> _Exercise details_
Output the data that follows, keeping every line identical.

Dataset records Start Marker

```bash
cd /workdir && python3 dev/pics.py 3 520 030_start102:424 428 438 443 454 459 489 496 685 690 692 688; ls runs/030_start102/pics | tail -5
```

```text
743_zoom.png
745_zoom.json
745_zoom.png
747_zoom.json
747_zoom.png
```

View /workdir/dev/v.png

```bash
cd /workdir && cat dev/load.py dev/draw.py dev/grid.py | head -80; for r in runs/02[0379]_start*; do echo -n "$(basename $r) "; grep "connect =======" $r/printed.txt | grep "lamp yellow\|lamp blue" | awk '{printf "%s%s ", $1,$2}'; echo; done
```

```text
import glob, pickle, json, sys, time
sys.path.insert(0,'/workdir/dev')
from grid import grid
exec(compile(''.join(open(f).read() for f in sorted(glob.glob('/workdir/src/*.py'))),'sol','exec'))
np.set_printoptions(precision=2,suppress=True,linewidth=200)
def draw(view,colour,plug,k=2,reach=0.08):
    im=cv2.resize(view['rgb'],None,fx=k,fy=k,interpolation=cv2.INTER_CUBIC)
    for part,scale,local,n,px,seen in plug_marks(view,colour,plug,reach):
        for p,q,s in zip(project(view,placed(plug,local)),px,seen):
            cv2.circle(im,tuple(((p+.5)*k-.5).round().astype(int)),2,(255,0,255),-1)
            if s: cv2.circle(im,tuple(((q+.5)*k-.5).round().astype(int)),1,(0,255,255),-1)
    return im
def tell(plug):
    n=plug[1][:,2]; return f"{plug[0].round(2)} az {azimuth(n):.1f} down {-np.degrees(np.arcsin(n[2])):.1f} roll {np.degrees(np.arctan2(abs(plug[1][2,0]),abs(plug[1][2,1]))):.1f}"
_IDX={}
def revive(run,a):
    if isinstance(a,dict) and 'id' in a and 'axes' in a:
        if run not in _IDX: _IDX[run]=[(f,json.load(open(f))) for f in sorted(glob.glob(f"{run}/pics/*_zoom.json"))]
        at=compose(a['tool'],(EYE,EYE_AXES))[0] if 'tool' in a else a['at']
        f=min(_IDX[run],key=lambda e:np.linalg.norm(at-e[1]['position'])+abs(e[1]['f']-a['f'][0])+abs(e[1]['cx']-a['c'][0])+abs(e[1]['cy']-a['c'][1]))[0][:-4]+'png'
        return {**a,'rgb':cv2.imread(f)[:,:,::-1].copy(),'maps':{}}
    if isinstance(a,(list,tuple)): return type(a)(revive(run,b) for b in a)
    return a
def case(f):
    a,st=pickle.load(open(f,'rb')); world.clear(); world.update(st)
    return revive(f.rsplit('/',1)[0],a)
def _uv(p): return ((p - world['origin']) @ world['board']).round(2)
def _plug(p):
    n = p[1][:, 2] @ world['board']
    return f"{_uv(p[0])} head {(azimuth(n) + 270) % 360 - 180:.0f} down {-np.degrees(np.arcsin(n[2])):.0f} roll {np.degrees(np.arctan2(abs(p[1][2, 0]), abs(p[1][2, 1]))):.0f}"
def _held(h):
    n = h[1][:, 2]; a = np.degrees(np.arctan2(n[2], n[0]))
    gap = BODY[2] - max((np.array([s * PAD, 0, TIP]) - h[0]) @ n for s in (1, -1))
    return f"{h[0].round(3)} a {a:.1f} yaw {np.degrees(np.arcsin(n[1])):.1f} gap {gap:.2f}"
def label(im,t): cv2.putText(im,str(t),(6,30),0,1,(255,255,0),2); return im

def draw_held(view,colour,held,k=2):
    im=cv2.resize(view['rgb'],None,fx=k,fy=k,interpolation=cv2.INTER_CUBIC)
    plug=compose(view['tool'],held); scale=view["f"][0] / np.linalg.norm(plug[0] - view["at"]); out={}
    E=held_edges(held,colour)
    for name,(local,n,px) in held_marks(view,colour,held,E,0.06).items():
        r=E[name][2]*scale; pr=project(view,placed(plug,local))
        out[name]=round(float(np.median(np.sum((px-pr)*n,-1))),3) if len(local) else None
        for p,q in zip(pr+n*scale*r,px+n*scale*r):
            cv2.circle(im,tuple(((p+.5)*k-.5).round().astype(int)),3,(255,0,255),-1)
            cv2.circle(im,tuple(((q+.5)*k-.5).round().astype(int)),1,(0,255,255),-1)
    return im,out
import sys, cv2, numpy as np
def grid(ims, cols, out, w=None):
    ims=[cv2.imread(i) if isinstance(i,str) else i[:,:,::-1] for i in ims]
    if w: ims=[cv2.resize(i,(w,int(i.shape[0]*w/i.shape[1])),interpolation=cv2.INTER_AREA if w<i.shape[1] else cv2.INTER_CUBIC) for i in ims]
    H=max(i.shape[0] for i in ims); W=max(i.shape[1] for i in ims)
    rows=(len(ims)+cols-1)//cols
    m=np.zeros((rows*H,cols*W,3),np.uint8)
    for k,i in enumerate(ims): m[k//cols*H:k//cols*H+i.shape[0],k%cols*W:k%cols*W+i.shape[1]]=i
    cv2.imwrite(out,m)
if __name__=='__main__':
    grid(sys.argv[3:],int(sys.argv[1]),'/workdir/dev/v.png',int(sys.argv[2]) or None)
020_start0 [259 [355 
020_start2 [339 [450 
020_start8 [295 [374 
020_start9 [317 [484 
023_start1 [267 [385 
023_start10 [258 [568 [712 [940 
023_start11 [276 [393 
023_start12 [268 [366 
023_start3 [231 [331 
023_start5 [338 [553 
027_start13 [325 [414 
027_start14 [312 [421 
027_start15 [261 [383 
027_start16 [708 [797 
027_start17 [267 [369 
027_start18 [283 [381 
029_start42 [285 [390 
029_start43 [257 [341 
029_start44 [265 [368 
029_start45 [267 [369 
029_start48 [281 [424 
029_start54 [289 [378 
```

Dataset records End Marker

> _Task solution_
```bash
cd /workdir && python3 dev/pics.py 3 520 030_start102:424 428 438 443 454 459 489 496 685 690 692 688; ls runs/030_start102/pics | tail -5
```

```text
743_zoom.png
745_zoom.json
745_zoom.png
747_zoom.json
747_zoom.png
```

View /workdir/dev/v.png

```bash
cd /workdir && cat dev/load.py dev/draw.py dev/grid.py | head -80; for r in runs/02[0379]_start*; do echo -n "$(basename $r) "; grep "connect =======" $r/printed.txt | grep "lamp yellow\|lamp blue" | awk '{printf "%s%s ", $1,$2}'; echo; done
```

```text
import glob, pickle, json, sys, time
sys.path.insert(0,'/workdir/dev')
from grid import grid
exec(compile(''.join(open(f).read() for f in sorted(glob.glob('/workdir/src/*.py'))),'sol','exec'))
np.set_printoptions(precision=2,suppress=True,linewidth=200)
def draw(view,colour,plug,k=2,reach=0.08):
    im=cv2.resize(view['rgb'],None,fx=k,fy=k,interpolation=cv2.INTER_CUBIC)
    for part,scale,local,n,px,seen in plug_marks(view,colour,plug,reach):
        for p,q,s in zip(project(view,placed(plug,local)),px,seen):
            cv2.circle(im,tuple(((p+.5)*k-.5).round().astype(int)),2,(255,0,255),-1)
            if s: cv2.circle(im,tuple(((q+.5)*k-.5).round().astype(int)),1,(0,255,255),-1)
    return im
def tell(plug):
    n=plug[1][:,2]; return f"{plug[0].round(2)} az {azimuth(n):.1f} down {-np.degrees(np.arcsin(n[2])):.1f} roll {np.degrees(np.arctan2(abs(plug[1][2,0]),abs(plug[1][2,1]))):.1f}"
_IDX={}
def revive(run,a):
    if isinstance(a,dict) and 'id' in a and 'axes' in a:
        if run not in _IDX: _IDX[run]=[(f,json.load(open(f))) for f in sorted(glob.glob(f"{run}/pics/*_zoom.json"))]
        at=compose(a['tool'],(EYE,EYE_AXES))[0] if 'tool' in a else a['at']
        f=min(_IDX[run],key=lambda e:np.linalg.norm(at-e[1]['position'])+abs(e[1]['f']-a['f'][0])+abs(e[1]['cx']-a['c'][0])+abs(e[1]['cy']-a['c'][1]))[0][:-4]+'png'
        return {**a,'rgb':cv2.imread(f)[:,:,::-1].copy(),'maps':{}}
    if isinstance(a,(list,tuple)): return type(a)(revive(run,b) for b in a)
    return a
def case(f):
    a,st=pickle.load(open(f,'rb')); world.clear(); world.update(st)
    return revive(f.rsplit('/',1)[0],a)
def _uv(p): return ((p - world['origin']) @ world['board']).round(2)
def _plug(p):
    n = p[1][:, 2] @ world['board']
    return f"{_uv(p[0])} head {(azimuth(n) + 270) % 360 - 180:.0f} down {-np.degrees(np.arcsin(n[2])):.0f} roll {np.degrees(np.arctan2(abs(p[1][2, 0]), abs(p[1][2, 1]))):.0f}"
def _held(h):
    n = h[1][:, 2]; a = np.degrees(np.arctan2(n[2], n[0]))
    gap = BODY[2] - max((np.array([s * PAD, 0, TIP]) - h[0]) @ n for s in (1, -1))
    return f"{h[0].round(3)} a {a:.1f} yaw {np.degrees(np.arcsin(n[1])):.1f} gap {gap:.2f}"
def label(im,t): cv2.putText(im,str(t),(6,30),0,1,(255,255,0),2); return im

def draw_held(view,colour,held,k=2):
    im=cv2.resize(view['rgb'],None,fx=k,fy=k,interpolation=cv2.INTER_CUBIC)
    plug=compose(view['tool'],held); scale=view["f"][0] / np.linalg.norm(plug[0] - view["at"]); out={}
    E=held_edges(held,colour)
    for name,(local,n,px) in held_marks(view,colour,held,E,0.06).items():
        r=E[name][2]*scale; pr=project(view,placed(plug,local))
        out[name]=round(float(np.median(np.sum((px-pr)*n,-1))),3) if len(local) else None
        for p,q in zip(pr+n*scale*r,px+n*scale*r):
            cv2.circle(im,tuple(((p+.5)*k-.5).round().astype(int)),3,(255,0,255),-1)
            cv2.circle(im,tuple(((q+.5)*k-.5).round().astype(int)),1,(0,255,255),-1)
    return im,out
import sys, cv2, numpy as np
def grid(ims, cols, out, w=None):
    ims=[cv2.imread(i) if isinstance(i,str) else i[:,:,::-1] for i in ims]
    if w: ims=[cv2.resize(i,(w,int(i.shape[0]*w/i.shape[1])),interpolation=cv2.INTER_AREA if w<i.shape[1] else cv2.INTER_CUBIC) for i in ims]
    H=max(i.shape[0] for i in ims); W=max(i.shape[1] for i in ims)
    rows=(len(ims)+cols-1)//cols
    m=np.zeros((rows*H,cols*W,3),np.uint8)
    for k,i in enumerate(ims): m[k//cols*H:k//cols*H+i.shape[0],k%cols*W:k%cols*W+i.shape[1]]=i
    cv2.imwrite(out,m)
if __name__=='__main__':
    grid(sys.argv[3:],int(sys.argv[1]),'/workdir/dev/v.png',int(sys.argv[2]) or None)
020_start0 [259 [355 
020_start2 [339 [450 
020_start8 [295 [374 
020_start9 [317 [484 
023_start1 [267 [385 
023_start10 [258 [568 [712 [940 
023_start11 [276 [393 
023_start12 [268 [366 
023_start3 [231 [331 
023_start5 [338 [553 
027_start13 [325 [414 
027_start14 [312 [421 
027_start15 [261 [383 
027_start16 [708 [797 
027_start17 [267 [369 
027_start18 [283 [381 
029_start42 [285 [390 
029_start43 [257 [341 
029_start44 [265 [368 
029_start45 [267 [369 
029_start48 [281 [424 
029_start54 [289 [378 
```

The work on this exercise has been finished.